In this laboratory we will be investigating the supercooling of a fairly large sample of water as it freezes and then trying to extend the results to smaller scale samples, droplets of water.

In overview, the procedure of the first part is to make a refrigerator to cool a sample of water, put the sample in the refrigerator, and then graph the temperature every ten seconds as the water cools and freezes. (It is easiest to plot the temperatures directly on the graph paper.)

To begin, you will need a refrigerator to cool a test tube of water. When you want to melt the ice on your sidewalk, you put salt on it. The salt gets wet and the ions mix with the surface of ice. This lowers the freezing temperature of the mixture. A cup full of shaved ice with a liberal mix of normal table salt makes a very good refrigerator for this experiment as the temperature of the mixture can be brought below 20 degrees Fahrenheit (-7 deg C). You can use this "refrigerator" to reduce the temperature of a sample of "pure" tap water and find the temperature at which the water freezes.

Fill a styrofoam cup about three quarters full of finely broken ice. Then add about three teaspoons of salt. Then add a little water and stir (not with the thermometer). Use the thermometer to find the temperature of the ice-salt-water mixture. Stir (with the stirrer) to obtain a temperature of the mix about 16 degrees F (-8 deg C).

Put about 2 centimeters of tap water in a test tube. Rinse the thermometer and put the thermometer in water in the test tube. Take the temperature of the water. Plot the initial temperature on the graph. Then put the test tube and thermometer well into the ice salt mixture so you can read the temperature without moving anything.

Read the temperature every ten seconds and record it directly on the graph. Record the time at which the water freezes. (You can look down the test tube and see the crystals.) Continue recording the temperature for 30 seconds after the water freezes.

Draw a line through the points on the graph.

Question 1 - Is there a discontinuity in the temperature-time graph where the water froze?

Question 2 - If so, where did the heat come from to warm the sample?

Question 3 - If not, as the temperature approached 0.0 degrees Celsius, did the slope of the curve change any?
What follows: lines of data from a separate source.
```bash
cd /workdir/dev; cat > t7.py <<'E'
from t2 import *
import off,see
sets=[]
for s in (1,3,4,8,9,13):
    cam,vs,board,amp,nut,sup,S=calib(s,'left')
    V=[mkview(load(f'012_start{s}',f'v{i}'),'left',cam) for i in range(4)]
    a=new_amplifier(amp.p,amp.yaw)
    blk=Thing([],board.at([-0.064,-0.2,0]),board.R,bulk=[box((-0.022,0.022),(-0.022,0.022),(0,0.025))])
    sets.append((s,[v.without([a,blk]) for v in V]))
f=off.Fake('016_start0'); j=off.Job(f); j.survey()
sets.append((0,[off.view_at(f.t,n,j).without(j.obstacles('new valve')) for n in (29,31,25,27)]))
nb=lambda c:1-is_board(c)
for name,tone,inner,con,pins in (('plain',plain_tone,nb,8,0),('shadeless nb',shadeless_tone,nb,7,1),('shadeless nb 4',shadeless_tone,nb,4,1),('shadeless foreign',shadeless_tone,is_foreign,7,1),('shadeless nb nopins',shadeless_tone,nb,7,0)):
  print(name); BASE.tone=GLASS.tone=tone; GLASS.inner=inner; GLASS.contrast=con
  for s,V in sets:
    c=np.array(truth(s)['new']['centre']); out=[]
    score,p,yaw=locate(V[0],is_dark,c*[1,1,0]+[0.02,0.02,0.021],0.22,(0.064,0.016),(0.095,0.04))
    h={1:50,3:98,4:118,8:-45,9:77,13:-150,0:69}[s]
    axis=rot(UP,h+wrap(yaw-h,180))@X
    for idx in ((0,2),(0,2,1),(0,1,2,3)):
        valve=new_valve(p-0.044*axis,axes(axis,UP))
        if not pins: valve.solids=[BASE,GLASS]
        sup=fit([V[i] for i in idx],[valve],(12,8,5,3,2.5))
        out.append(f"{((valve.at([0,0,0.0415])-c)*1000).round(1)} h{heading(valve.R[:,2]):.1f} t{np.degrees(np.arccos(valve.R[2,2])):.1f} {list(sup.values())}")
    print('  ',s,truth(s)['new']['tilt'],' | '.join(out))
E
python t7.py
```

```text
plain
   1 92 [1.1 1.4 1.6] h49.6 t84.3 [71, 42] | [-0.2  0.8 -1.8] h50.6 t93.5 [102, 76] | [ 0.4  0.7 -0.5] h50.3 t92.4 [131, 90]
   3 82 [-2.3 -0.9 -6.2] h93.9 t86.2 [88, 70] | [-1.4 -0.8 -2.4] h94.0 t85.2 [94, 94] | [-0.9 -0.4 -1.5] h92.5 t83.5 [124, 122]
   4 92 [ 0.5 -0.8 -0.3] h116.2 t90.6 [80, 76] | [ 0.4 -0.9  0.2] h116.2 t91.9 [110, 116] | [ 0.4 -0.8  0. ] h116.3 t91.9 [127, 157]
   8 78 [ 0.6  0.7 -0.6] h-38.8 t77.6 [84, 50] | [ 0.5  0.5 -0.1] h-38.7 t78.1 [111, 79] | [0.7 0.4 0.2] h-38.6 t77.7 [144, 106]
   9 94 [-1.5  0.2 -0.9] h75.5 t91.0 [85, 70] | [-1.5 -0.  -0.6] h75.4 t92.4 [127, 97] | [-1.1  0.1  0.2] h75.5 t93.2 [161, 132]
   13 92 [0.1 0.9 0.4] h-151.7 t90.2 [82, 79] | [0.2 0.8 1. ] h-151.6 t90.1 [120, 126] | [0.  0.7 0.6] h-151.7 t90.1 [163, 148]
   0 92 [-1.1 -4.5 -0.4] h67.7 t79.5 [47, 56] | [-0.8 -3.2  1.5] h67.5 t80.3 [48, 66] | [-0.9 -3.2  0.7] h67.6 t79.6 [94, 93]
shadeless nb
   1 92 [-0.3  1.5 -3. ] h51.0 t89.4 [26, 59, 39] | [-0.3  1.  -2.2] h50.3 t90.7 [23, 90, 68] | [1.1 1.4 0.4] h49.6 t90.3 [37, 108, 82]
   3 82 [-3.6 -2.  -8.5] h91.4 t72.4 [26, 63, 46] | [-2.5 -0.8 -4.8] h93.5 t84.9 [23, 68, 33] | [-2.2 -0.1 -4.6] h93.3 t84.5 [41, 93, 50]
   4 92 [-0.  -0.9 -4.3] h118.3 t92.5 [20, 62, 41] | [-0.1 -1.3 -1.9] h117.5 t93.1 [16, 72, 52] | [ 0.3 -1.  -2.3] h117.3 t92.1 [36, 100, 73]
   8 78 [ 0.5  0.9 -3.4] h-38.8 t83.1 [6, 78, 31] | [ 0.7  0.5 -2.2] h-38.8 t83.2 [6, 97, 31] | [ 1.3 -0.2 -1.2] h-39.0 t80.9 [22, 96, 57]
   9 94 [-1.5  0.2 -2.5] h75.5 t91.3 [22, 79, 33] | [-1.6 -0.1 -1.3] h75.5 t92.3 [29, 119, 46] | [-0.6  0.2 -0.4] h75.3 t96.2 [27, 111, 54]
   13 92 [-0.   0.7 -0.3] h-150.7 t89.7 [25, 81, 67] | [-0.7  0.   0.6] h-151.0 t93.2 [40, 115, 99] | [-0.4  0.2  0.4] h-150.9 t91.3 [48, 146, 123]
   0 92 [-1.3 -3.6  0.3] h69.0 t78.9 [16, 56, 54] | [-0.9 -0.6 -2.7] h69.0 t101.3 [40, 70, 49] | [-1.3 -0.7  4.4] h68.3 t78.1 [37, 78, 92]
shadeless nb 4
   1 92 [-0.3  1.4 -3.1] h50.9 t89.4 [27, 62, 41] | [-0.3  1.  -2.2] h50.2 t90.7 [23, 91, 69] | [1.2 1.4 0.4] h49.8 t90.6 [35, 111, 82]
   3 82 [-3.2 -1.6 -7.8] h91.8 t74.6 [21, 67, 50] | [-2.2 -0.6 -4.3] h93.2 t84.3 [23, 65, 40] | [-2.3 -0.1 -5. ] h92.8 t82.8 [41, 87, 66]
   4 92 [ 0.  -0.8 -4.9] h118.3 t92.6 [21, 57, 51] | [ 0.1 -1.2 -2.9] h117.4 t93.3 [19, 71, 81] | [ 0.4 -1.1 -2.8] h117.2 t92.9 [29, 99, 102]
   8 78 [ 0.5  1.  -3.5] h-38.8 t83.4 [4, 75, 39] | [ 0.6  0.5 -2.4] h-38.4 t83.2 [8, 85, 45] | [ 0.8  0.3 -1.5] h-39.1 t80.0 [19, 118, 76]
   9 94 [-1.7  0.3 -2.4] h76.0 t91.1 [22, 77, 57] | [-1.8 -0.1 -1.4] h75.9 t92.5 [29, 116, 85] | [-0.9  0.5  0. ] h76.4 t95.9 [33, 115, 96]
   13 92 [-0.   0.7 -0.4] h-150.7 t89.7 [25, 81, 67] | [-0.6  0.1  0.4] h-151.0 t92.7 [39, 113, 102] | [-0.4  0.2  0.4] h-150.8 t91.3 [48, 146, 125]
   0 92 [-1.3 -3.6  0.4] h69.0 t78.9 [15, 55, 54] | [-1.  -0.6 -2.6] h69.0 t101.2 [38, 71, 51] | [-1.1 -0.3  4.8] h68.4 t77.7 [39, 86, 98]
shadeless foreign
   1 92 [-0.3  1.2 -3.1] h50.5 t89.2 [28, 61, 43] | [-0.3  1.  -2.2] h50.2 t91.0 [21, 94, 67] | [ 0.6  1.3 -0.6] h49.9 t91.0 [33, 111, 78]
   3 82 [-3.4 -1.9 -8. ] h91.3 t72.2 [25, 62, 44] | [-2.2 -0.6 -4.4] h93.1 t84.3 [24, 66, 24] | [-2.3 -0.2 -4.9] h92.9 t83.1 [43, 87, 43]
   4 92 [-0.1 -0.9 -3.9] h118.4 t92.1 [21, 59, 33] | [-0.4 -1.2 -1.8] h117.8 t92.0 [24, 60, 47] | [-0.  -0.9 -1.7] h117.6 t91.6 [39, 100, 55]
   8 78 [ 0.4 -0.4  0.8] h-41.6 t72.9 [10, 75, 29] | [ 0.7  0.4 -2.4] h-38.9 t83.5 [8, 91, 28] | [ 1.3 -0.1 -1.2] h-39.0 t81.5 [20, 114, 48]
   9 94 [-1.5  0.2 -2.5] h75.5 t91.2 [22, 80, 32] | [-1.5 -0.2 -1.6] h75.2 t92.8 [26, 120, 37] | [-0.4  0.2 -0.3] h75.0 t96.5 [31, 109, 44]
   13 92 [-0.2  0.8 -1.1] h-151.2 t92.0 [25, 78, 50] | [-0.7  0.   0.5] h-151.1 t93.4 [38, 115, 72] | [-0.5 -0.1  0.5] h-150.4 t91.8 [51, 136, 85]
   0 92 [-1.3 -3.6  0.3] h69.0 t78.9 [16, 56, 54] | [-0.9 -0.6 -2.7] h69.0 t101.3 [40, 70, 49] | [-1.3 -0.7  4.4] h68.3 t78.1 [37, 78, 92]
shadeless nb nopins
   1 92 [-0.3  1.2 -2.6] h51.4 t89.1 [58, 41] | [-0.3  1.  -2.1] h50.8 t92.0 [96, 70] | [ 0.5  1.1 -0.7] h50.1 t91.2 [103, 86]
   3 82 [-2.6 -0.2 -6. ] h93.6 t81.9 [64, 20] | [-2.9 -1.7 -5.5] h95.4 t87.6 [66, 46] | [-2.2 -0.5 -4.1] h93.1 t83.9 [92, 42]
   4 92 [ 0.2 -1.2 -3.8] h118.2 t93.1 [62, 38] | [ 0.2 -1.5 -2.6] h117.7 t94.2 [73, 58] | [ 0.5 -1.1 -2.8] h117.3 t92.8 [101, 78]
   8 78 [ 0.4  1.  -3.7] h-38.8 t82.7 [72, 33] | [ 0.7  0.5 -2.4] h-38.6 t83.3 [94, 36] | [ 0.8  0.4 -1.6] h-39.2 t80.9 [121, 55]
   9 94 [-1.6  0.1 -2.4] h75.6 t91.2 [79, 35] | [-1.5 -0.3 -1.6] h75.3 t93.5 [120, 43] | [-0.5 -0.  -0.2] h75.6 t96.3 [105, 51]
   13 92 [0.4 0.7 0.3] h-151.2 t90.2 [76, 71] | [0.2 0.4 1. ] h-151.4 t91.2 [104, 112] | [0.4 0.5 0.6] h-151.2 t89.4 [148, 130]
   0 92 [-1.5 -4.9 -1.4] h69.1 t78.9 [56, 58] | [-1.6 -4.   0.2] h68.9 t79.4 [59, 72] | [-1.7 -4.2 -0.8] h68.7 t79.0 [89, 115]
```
Question 4 - Describe the curvature of the lines on both sides of the 0.0 degrees Celsius point.

Question 5 - Describe in a short paragraph what happened.

Cloud Physics - Part 2

The second part of this experiment is to investigate the question "Does the size of the droplet matter as to the temperature at which it freezes?"

Remove the test tube and set it aside. (The thermometer can easily break if you try to pull it out so just let the ice melt.) Gently stir the ice-salt mixture again to cool it. When your thermometer is free of ice, check the temperature of the mix to see if it is still around -8 degrees C or lower.

Flatten a small piece (2 cm by 2 cm) of aluminum foil so there are no wrinkles in it. Now, lay it on the salt water surface so the aluminum foil is cooled all the way across, with no bubbles or gaps under it. Spray some small water droplets on it and mentally divide them into two categories, large and small. The small ones should be smaller than the size of the period at the end of this sentence.

Question 6 - Which freeze first, the large ones or the small ones? Record your results by putting your and your partners initial on the table on the blackboard.

Question 7 - Fill in the table below by putting your and your classmates initials in the appropriate column.

This is truly an experiment and there are no "wrong" results, however, the results have to be explained.

Question 8 - Please explain the results in the table.

Notes for Instructors

Materials Needed:

Per Group

• Styrofoam cup
• Test tube
• Stirrer (preferably wood or metal)
• Thermometer (avoid mercury thermometers if possible)
• Swatch of aluminum foil

General

• Shaved or crushed ice
• Table salt, 1-2 big boxes per class
• Paper Towels
• (You may want to know where the mop is)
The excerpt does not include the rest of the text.